Introduction
Cryptocurrency analyst The Great Mattsby predicts XRP could surge to $9 if it decisively breaks through the critical $3.10 resistance level. His analysis relies on multi-cycle Fibonacci extensions and long-term trend indicators showing unprecedented market structure. The current consolidation pattern represents what he calls ‘the most bullish setup ever’ for XRP, with the digital asset trading at $2.99 and pressing against this historically significant ceiling.
Key Points
- XRP has never achieved a monthly candle close above the 2.272 Fibonacci extension level at $3.10, which previously marked the 2018 cycle top
- The cryptocurrency has maintained the Ichimoku conversion line as support since November 2023 and has never touched its 50-week moving average since breaking out
- XRP is flipping previous resistance zones from 2017-2018 and 2021 cycles into support, creating what the analyst calls an unprecedented bullish base structure
The $3.10 Fibonacci Barrier: A Multi-Cycle Battleground
At the core of The Great Mattsby’s analysis is a Fibonacci extension suite calibrated from the December 2013 top to the July 2014 bottom. The analyst identifies the 2.272 extension level—approximately $3.09986—as the decisive resistance that has repeatedly capped monthly closes throughout XRP’s history. ‘XRP is still battling… this $3.10 zone. This is the 2.272 Fibonacci extension level… we’ve never seen a monthly candle close above that 309986,’ Mattsby stated in his October 5 video analysis.
The significance of this level extends beyond current price action. Mattsby notes that the same extension grid ‘was the exact 2018 top,’ while ‘extensions below the 1.272 was the bottom in April 2020.’ This multi-cycle validation lends credibility to his projection that a clean breach of $3.10 could open the path to $9, representing the next Fibonacci extension target in his framework. According to Mattsby, ‘It’s not if, it is when. Because this is a super bullish chart.’
Unprecedented Trend Strength Supporting the Advance
Beyond Fibonacci levels, Mattsby’s analysis highlights extraordinary strength in XRP’s trend metrics. On the monthly timeframe, XRP has ‘been maintaining and riding [the Ichimoku] conversion line as a support ever since it broke out in November of last year.’ He identifies that conversion line near $2.63 and emphasizes that ‘it has never closed any kind of monthly candle below it,’ demonstrating remarkable consistency in the uptrend.
The weekly chart reveals even more unusual behavior. Mattsby points to the 50-week simple moving average—now near $2.37—as still ‘catching up to price.’ He characterizes XRP as one of the few large-cap altcoin charts that ‘has never even touched the 50-week moving average since it broke out.’ This persistent gap between price and the moving average explains the rhythm of ongoing consolidation while preserving what Mattsby sees as an underlying uptrend that remains structurally intact.
Historical Resistance Becoming Support: A Regime Shift
Perhaps the most compelling aspect of Mattsby’s analysis concerns XRP’s market structure at elevated levels.
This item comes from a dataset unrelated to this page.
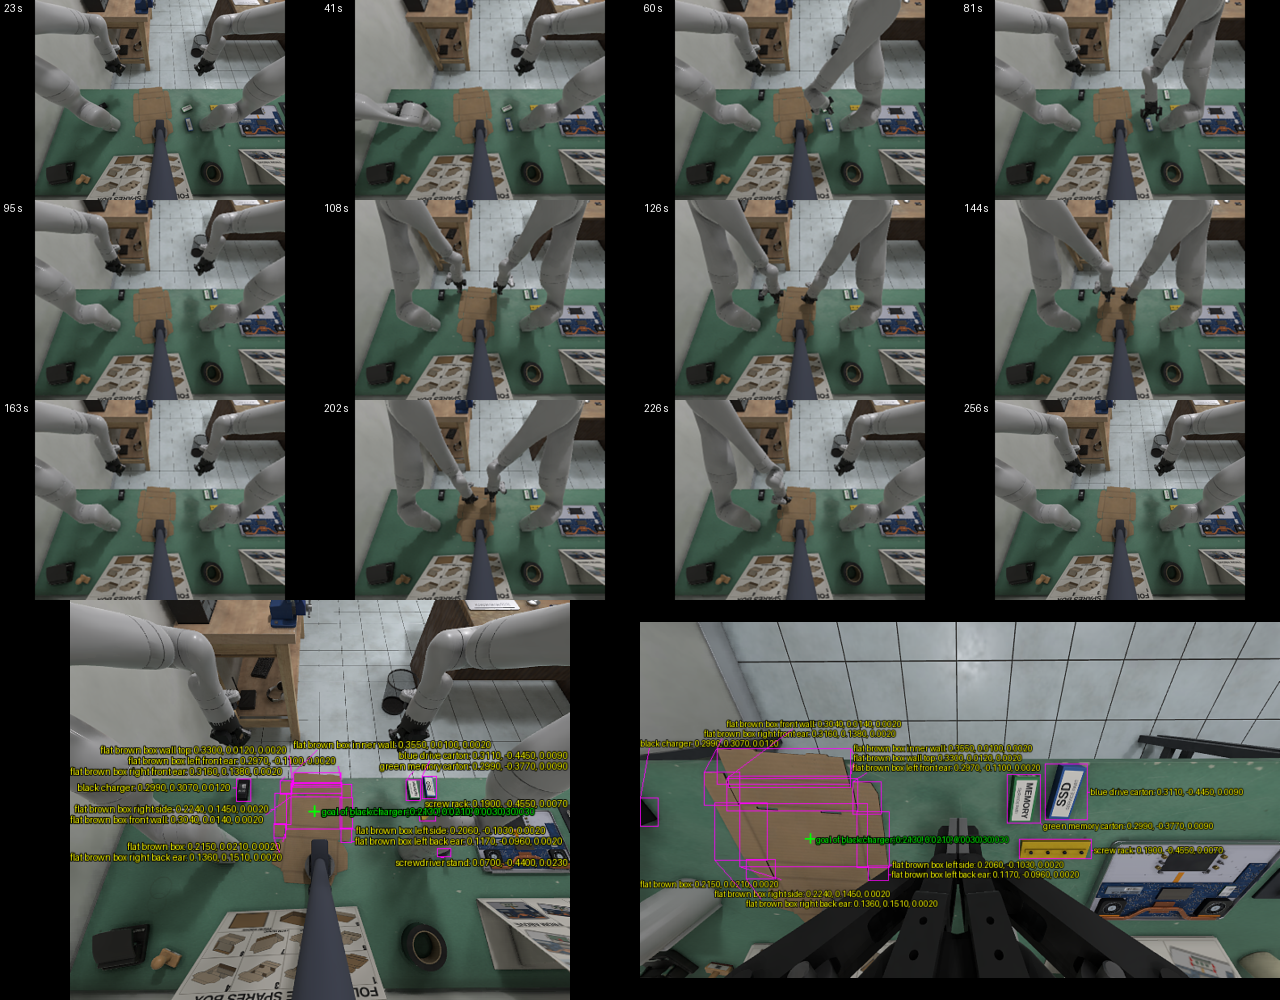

He frames the current price action as a fundamental regime shift where previous resistance zones are transforming into support. ‘This is the previous resistance zone… 2021 it was the top. 2017–2018 it was the top—not including the wicks. But now this box we are actually just flipping it to support, building a base on top of it,’ he explained.
Mattsby calls this flip ‘the most bullish thing ever on any chart,’ adding emphatically, ‘This has never happened for XRP.’ The analyst contends that XRP is building a high-level base ‘for almost a whole year,’ creating what he describes as an atypically strong setup across XRP’s multi-cycle history. This constructive pattern of breakout, retest, and series of higher highs and higher lows at elevated levels represents a fundamental shift in market dynamics.
The Path Forward: Consolidation Before Potential Breakout
While the long-term outlook remains decidedly bullish in Mattsby’s framework, he acknowledges the potential for near-term consolidation. The analyst allows for ‘more weeks of consolidation’ and even a liquidity sweep into the ‘$2.80s, $2.70s,’ but argues these moves would represent noise within a larger uptrend defined by compression against the $3.10 lid and the stair-step advance of trend supports.
The practical roadmap Mattsby lays out is straightforward: protect the long-term trend markers while the 50-week average closes the distance, keep monthly structure above the Ichimoku conversion line near $2.63, and respect the historical importance of the $3.10 Fibonacci extension. A monthly close through that level would, in his technical framework, confirm the next Fibonacci waypoint at $9 and potentially higher targets. ‘One of these weeks we might be able to see a bullish engulfing candle just breaking through multiple levels and just continuing higher,’ he anticipates, suggesting that when the breakout occurs, it could be rapid and powerful.